Monday, April 19, 2010
"A Call to Justice"
Five years ago, Michael S. posted this:
Joseph Cardinal Ratzinger was the principal celebrant and homilist at a mass celebrated March 18 for the participants of a conference sponsored by the Pontifical Council for Justice and Peace entitled "A Call to Justice" on the occasion of the 40th anniversary of Gaudium et Spes. In the homily, he said:
"As Christians we must constantly be reminded that the call of justice is not something which can be reduced to the categories of this world. And this is the beauty of the Pastoral Constitution Gaudium et spes, evident in the very structure of the Council's text; only when we Christians grasp our vocation, as having been created in the image of God and believing that "the form of this world is passing away...[and] that God is preparing a new dwelling and a new earth, in which justice dwells (GS n. 39)" can we address the urgent social problems of our time from a truly Christian perspective. "Far from diminishing our concern to develop this earth, the expectation of a new earth should spur us on, for it is here that the body of a new human family grows, prefiguring in some way the world that is to come" (GS n. 39).
And so, to be workers of this true justice, we must be workers who are being made just, by contact with Him who is justice itself: Jesus of Nazareth. The place of this encounter is the Church, nowhere more powerfully present than in her sacraments and liturgy. The celebration of the Holy Triduum, which we will enter into next week, is the triumph of God's justice over human judgments. In the mystery of Good Friday, God is judged by man and condemned by human justice. In the Easter Vigil, the light of God's justice banishes the darkness of sin and death; the stone at the tomb (made of the same material as the stones in the hands of those who, in today's Gospel, seek to kill Christ) is pushed away forever, and human life is given a future, which, in going beyond the categories of this world, reveals the true meaning and the true value of earthly realities.

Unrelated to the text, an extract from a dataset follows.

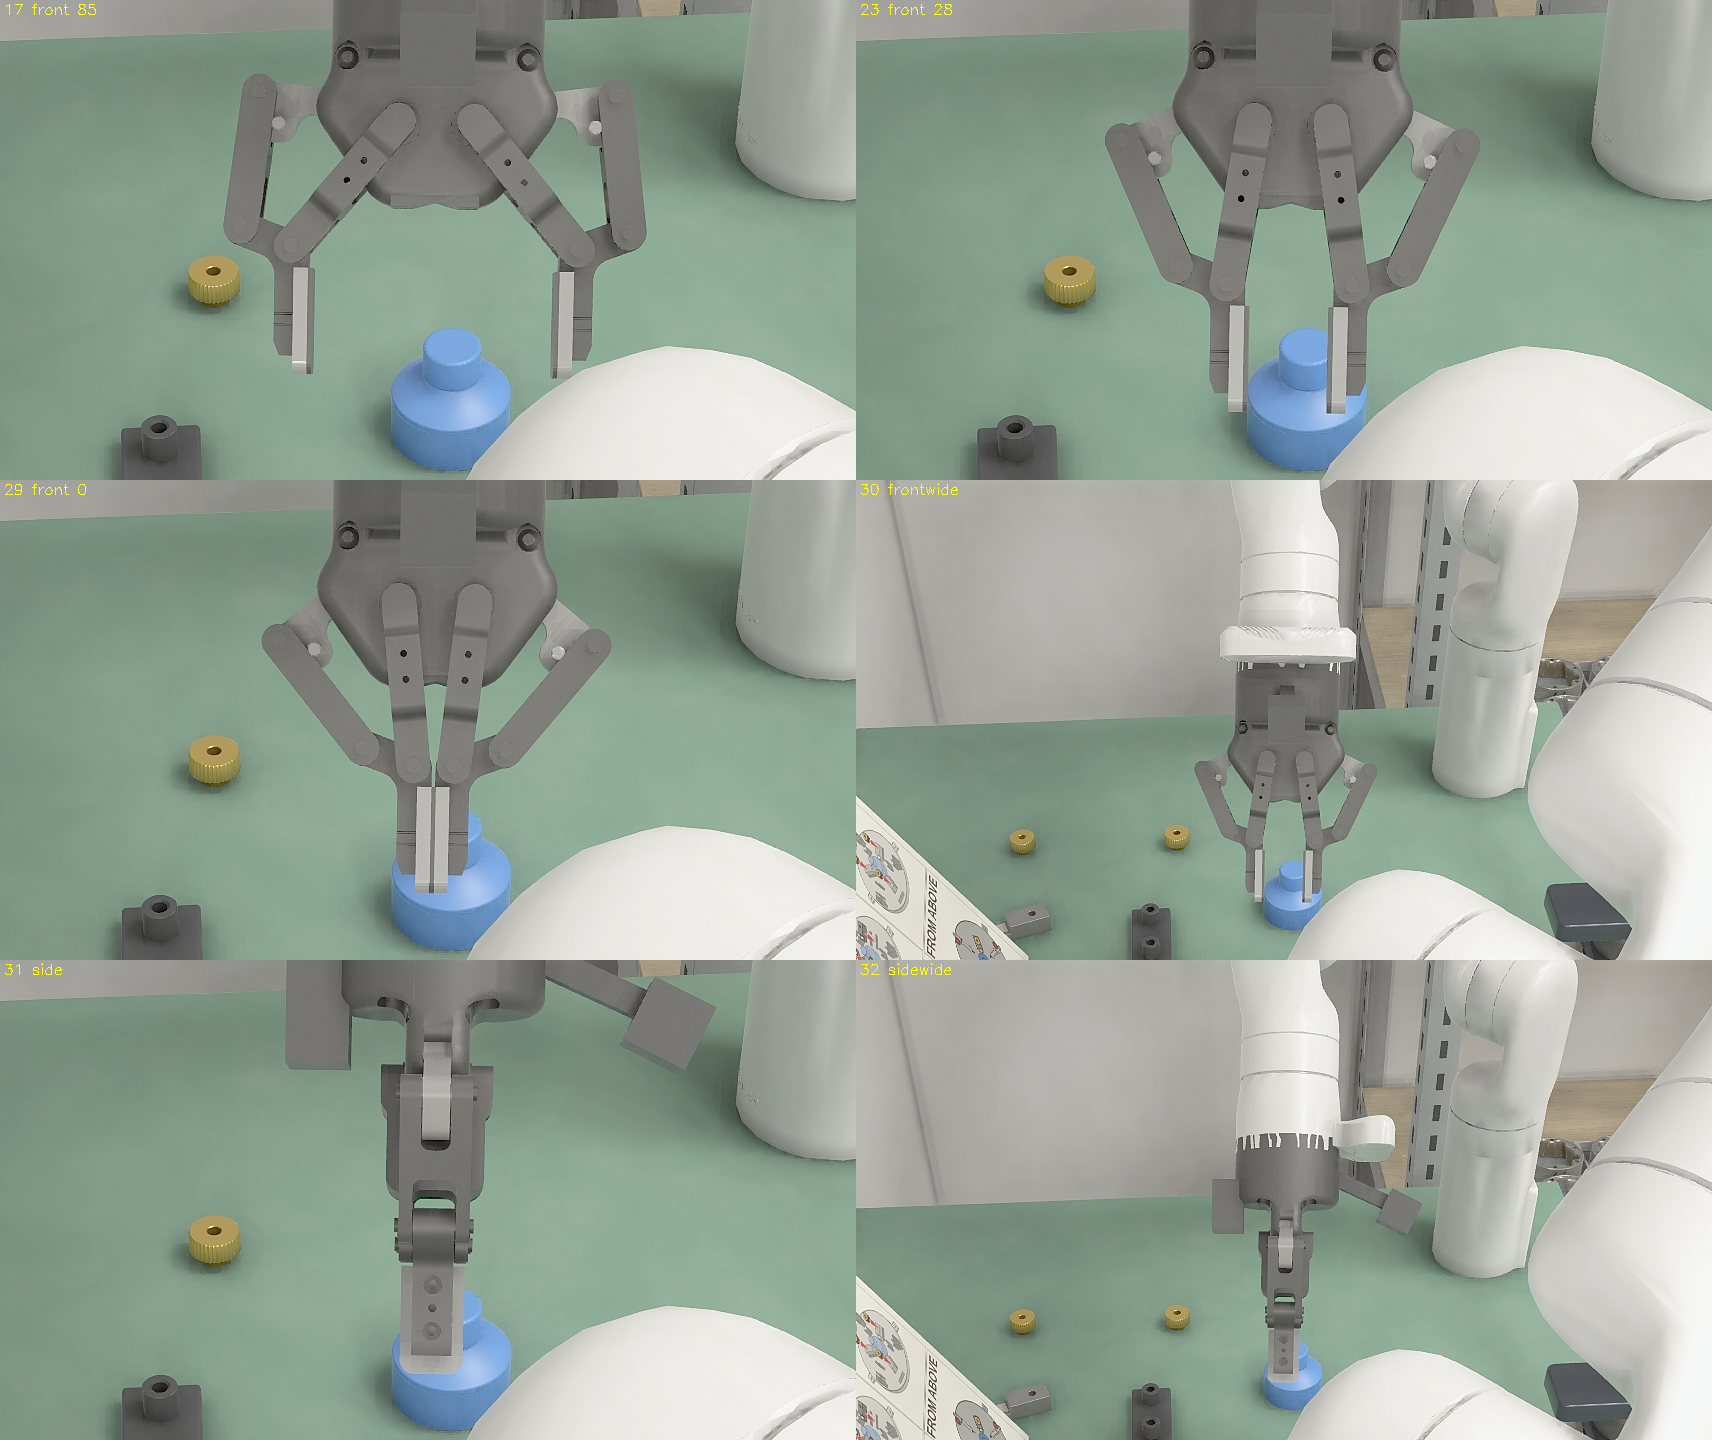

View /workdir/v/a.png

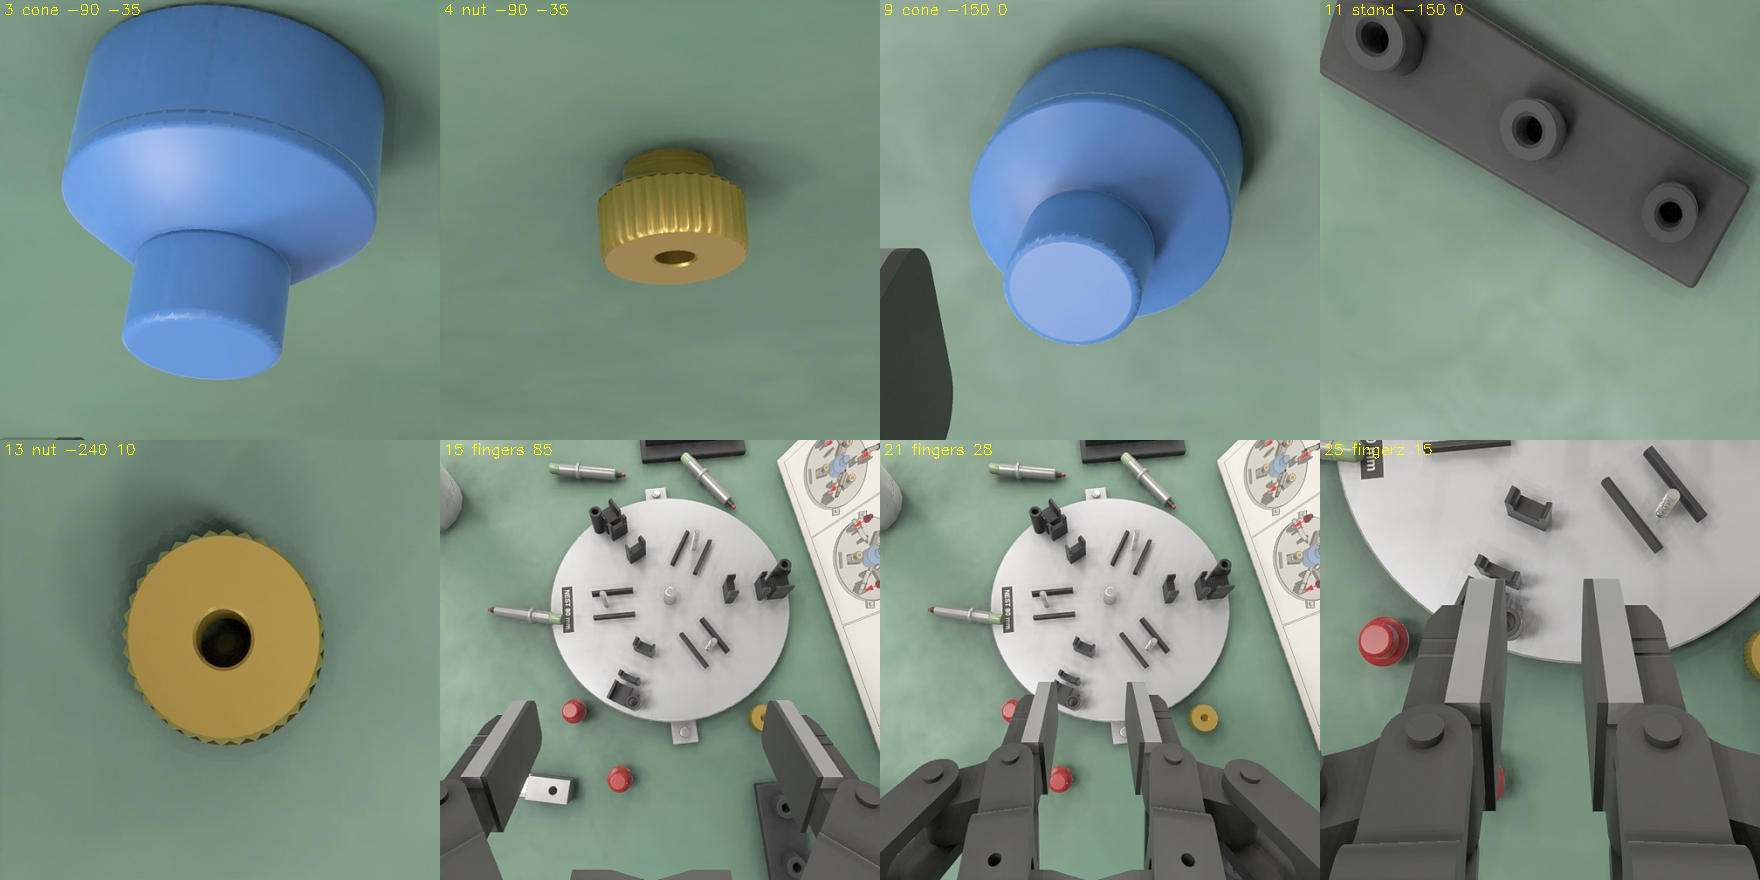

And we who have been baptized, as children of a world which is still to come, in the liturgy of the Easter Vigil, catch a glimpse of that world, and breathe the atmosphere of that world, where God's justice will dwell forever. And then, renewed and transformed by the Mysteries we celebrate, we can walk in this world justly, living - as the Preface for Lent says so beautifully - "in this passing world with our heart set on the world that will never end" (Preface for Lent II)."